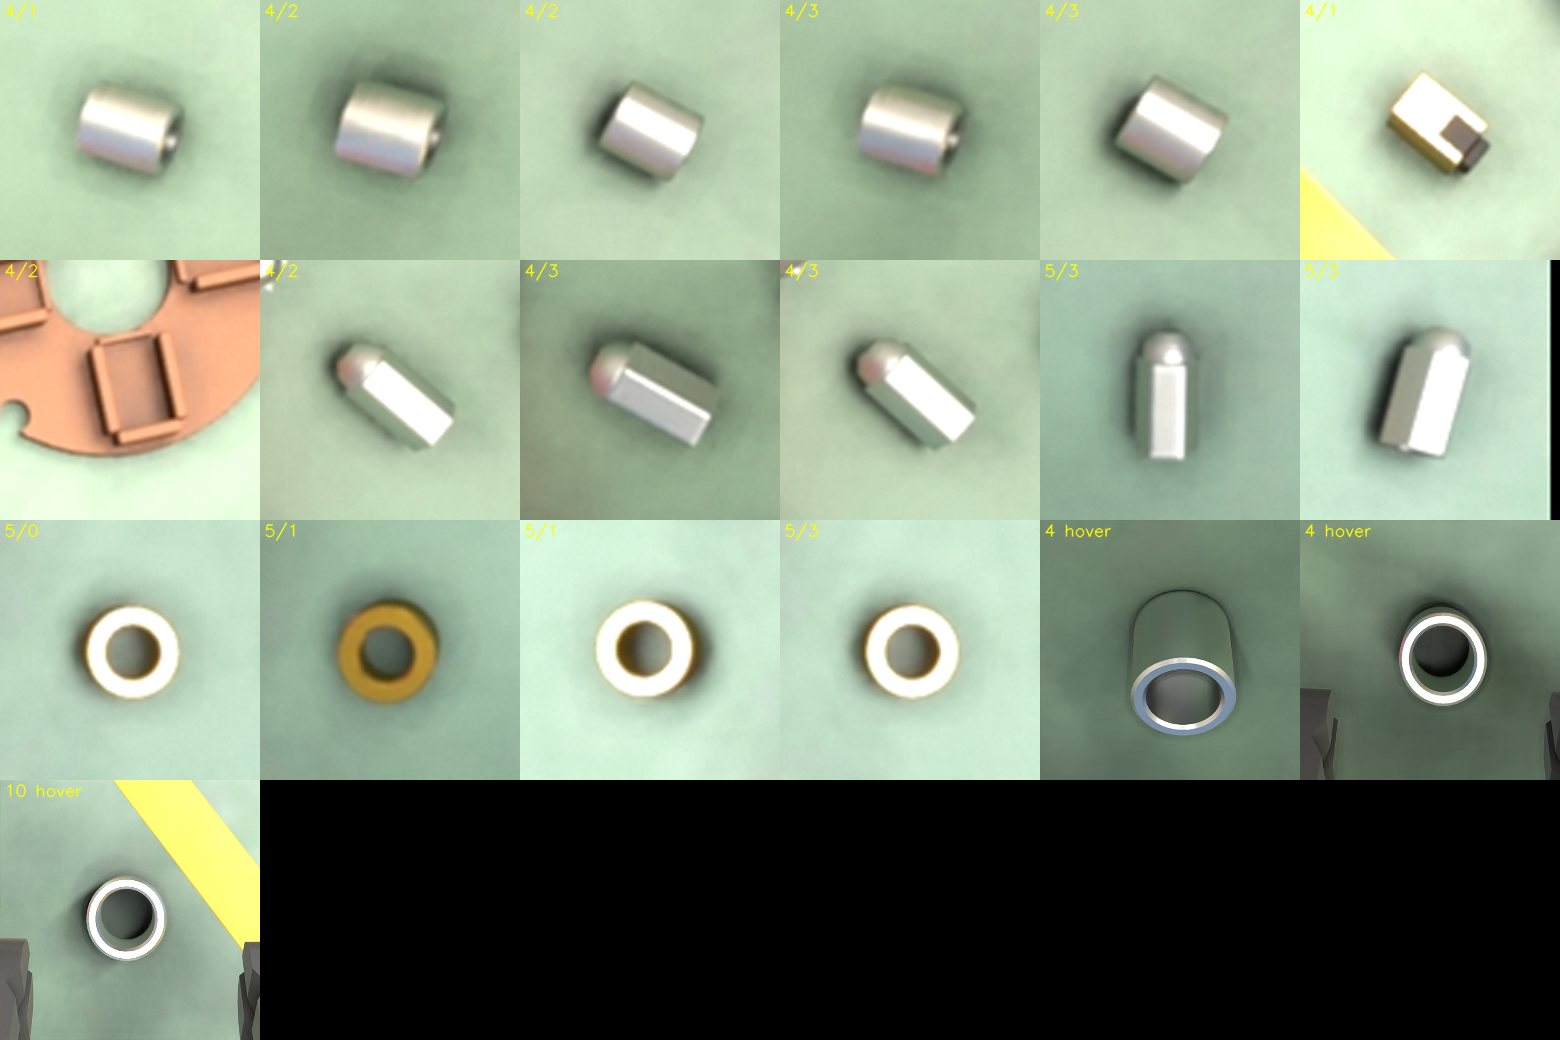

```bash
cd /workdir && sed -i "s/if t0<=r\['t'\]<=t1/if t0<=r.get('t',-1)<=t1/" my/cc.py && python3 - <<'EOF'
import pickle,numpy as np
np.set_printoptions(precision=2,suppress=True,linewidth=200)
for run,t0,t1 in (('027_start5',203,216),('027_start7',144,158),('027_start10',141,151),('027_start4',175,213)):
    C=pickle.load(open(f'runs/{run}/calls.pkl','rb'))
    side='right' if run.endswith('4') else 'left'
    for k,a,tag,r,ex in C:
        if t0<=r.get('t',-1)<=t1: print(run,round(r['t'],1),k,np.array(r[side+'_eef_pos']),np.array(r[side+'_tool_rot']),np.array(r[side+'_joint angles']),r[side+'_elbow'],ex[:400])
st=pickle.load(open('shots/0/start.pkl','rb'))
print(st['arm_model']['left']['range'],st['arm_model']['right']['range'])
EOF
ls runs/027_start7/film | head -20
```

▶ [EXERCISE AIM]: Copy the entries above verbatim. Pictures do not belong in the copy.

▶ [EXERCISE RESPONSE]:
```bash
cd /workdir && sed -i "s/if t0<=r\['t'\]<=t1/if t0<=r.get('t',-1)<=t1/" my/cc.py && python3 - <<'EOF'
import pickle,numpy as np
np.set_printoptions(precision=2,suppress=True,linewidth=200)
for run,t0,t1 in (('027_start5',203,216),('027_start7',144,158),('027_start10',141,151),('027_start4',175,213)):
    C=pickle.load(open(f'runs/{run}/calls.pkl','rb'))
    side='right' if run.endswith('4') else 'left'
    for k,a,tag,r,ex in C:
        if t0<=r.get('t',-1)<=t1: print(run,round(r['t'],1),k,np.array(r[side+'_eef_pos']),np.array(r[side+'_tool_rot']),np.array(r[side+'_joint angles']),r[side+'_elbow'],ex[:400])
st=pickle.load(open('shots/0/start.pkl','rb'))
print(st['arm_model']['left']['range'],st['arm_model']['right']['range'])
EOF
ls runs/027_start7/film | head -20
```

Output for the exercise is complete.